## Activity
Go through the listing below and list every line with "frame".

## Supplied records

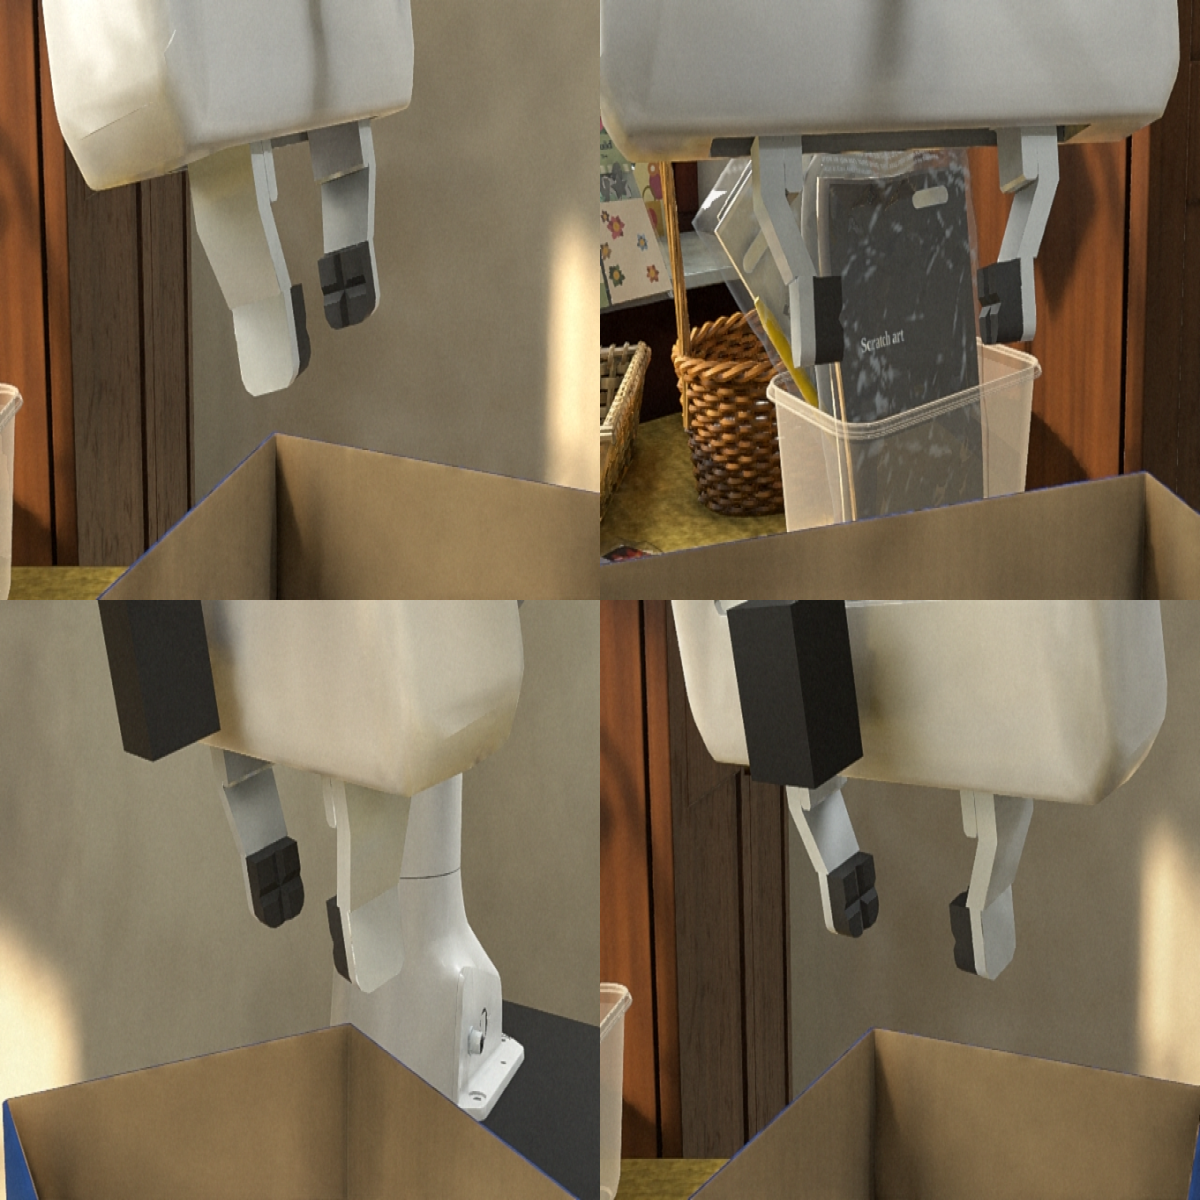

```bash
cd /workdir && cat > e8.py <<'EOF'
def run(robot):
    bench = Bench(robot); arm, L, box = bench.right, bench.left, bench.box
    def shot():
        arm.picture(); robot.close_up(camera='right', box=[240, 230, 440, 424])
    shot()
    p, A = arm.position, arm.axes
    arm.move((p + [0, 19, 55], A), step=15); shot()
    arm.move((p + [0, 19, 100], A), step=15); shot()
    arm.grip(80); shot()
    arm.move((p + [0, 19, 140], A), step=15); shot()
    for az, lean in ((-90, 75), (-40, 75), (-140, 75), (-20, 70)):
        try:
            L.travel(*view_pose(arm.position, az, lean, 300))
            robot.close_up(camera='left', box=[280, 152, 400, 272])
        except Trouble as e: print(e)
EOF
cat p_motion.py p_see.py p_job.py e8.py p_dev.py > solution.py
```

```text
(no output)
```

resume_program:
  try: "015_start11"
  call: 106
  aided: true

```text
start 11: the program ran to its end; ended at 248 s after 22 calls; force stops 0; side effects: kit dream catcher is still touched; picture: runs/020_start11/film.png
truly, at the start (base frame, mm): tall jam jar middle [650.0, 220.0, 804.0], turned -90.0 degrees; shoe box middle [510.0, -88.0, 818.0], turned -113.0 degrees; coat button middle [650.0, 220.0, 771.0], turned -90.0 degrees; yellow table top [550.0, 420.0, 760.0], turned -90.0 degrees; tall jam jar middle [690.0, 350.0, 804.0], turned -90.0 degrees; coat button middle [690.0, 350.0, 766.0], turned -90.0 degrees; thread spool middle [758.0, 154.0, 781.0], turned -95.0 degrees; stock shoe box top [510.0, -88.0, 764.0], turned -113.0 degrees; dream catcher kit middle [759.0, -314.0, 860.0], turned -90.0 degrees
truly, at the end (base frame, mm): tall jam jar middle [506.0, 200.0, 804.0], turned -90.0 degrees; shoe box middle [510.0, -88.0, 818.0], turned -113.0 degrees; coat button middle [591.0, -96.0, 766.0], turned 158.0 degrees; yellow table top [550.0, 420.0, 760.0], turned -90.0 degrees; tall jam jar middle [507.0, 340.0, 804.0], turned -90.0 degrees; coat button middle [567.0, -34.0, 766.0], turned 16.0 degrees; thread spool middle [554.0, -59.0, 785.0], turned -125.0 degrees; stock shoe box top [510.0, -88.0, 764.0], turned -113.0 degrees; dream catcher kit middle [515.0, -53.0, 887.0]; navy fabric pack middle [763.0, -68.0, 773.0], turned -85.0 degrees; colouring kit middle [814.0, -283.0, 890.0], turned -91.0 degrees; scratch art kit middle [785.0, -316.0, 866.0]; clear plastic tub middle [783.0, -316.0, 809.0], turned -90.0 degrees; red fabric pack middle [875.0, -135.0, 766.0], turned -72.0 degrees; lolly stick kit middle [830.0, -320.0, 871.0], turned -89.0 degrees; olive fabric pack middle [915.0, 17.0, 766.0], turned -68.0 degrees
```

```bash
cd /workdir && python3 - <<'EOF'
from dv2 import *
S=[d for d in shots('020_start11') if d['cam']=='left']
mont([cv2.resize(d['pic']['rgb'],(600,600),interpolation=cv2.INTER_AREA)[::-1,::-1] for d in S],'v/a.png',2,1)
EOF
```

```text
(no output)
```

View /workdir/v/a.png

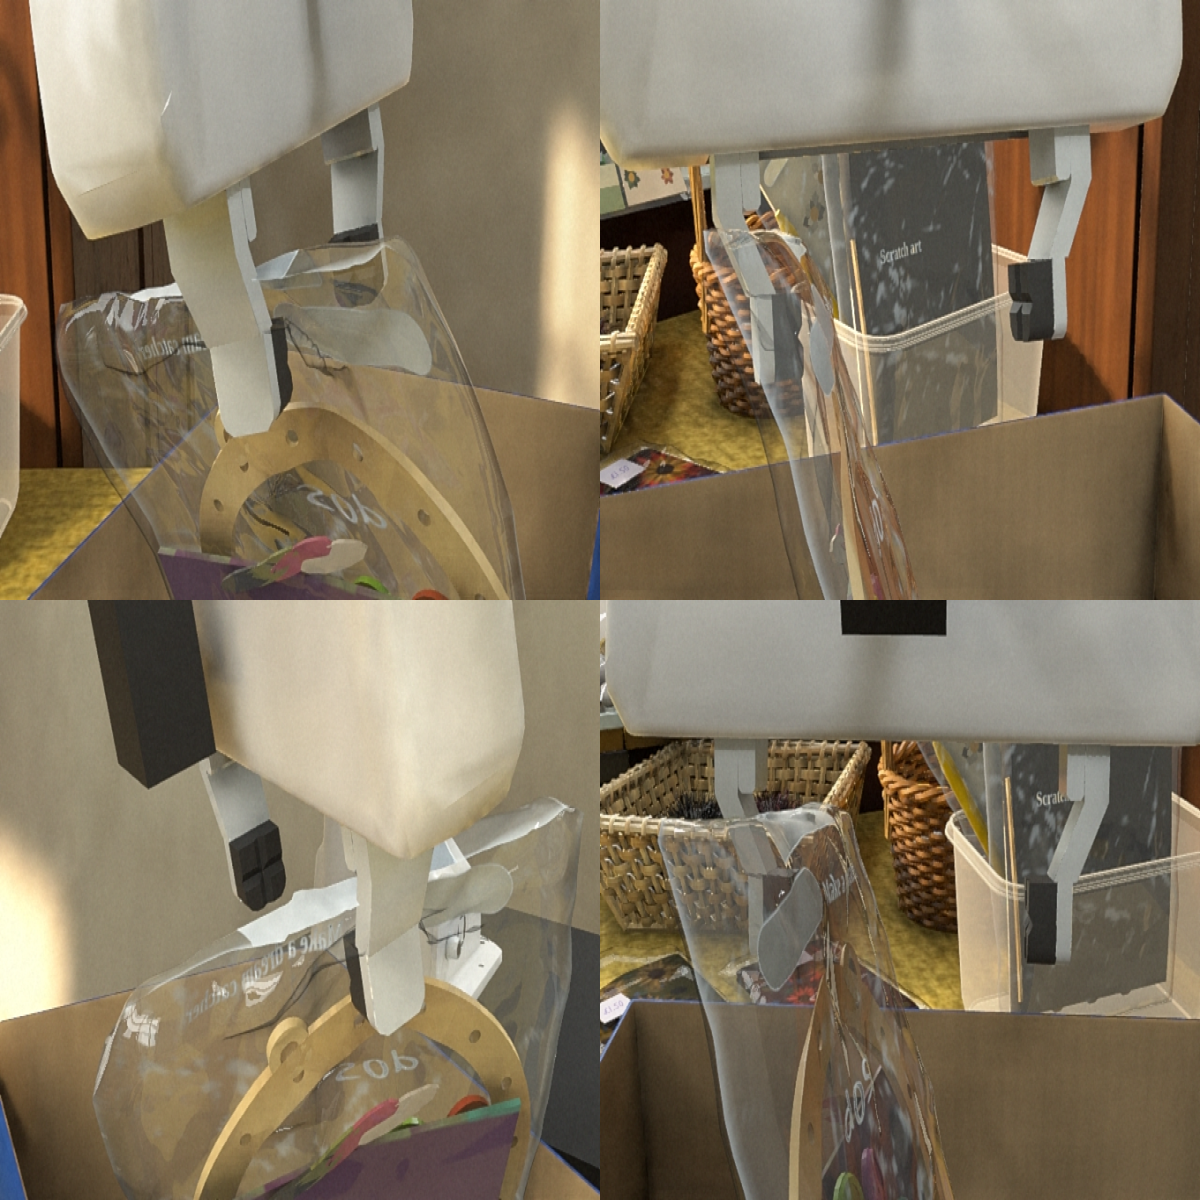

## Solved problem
truly, at the start (base frame, mm): tall jam jar middle [650.0, 220.0, 804.0], turned -90.0 degrees; shoe box middle [510.0, -88.0, 818.0], turned -113.0 degrees; coat button middle [650.0, 220.0, 771.0], turned -90.0 degrees; yellow table top [550.0, 420.0, 760.0], turned -90.0 degrees; tall jam jar middle [690.0, 350.0, 804.0], turned -90.0 degrees; coat button middle [690.0, 350.0, 766.0], turned -90.0 degrees; thread spool middle [758.0, 154.0, 781.0], turned -95.0 degrees; stock shoe box top [510.0, -88.0, 764.0], turned -113.0 degrees; dream catcher kit middle [759.0, -314.0, 860.0], turned -90.0 degrees
truly, at the end (base frame, mm): tall jam jar middle [506.0, 200.0, 804.0], turned -90.0 degrees; shoe box middle [510.0, -88.0, 818.0], turned -113.0 degrees; coat button middle [591.0, -96.0, 766.0], turned 158.0 degrees; yellow table top [550.0, 420.0, 760.0], turned -90.0 degrees; tall jam jar middle [507.0, 340.0, 804.0], turned -90.0 degrees; coat button middle [567.0, -34.0, 766.0], turned 16.0 degrees; thread spool middle [554.0, -59.0, 785.0], turned -125.0 degrees; stock shoe box top [510.0, -88.0, 764.0], turned -113.0 degrees; dream catcher kit middle [515.0, -53.0, 887.0]; navy fabric pack middle [763.0, -68.0, 773.0], turned -85.0 degrees; colouring kit middle [814.0, -283.0, 890.0], turned -91.0 degrees; scratch art kit middle [785.0, -316.0, 866.0]; clear plastic tub middle [783.0, -316.0, 809.0], turned -90.0 degrees; red fabric pack middle [875.0, -135.0, 766.0], turned -72.0 degrees; lolly stick kit middle [830.0, -320.0, 871.0], turned -89.0 degrees; olive fabric pack middle [915.0, 17.0, 766.0], turned -68.0 degrees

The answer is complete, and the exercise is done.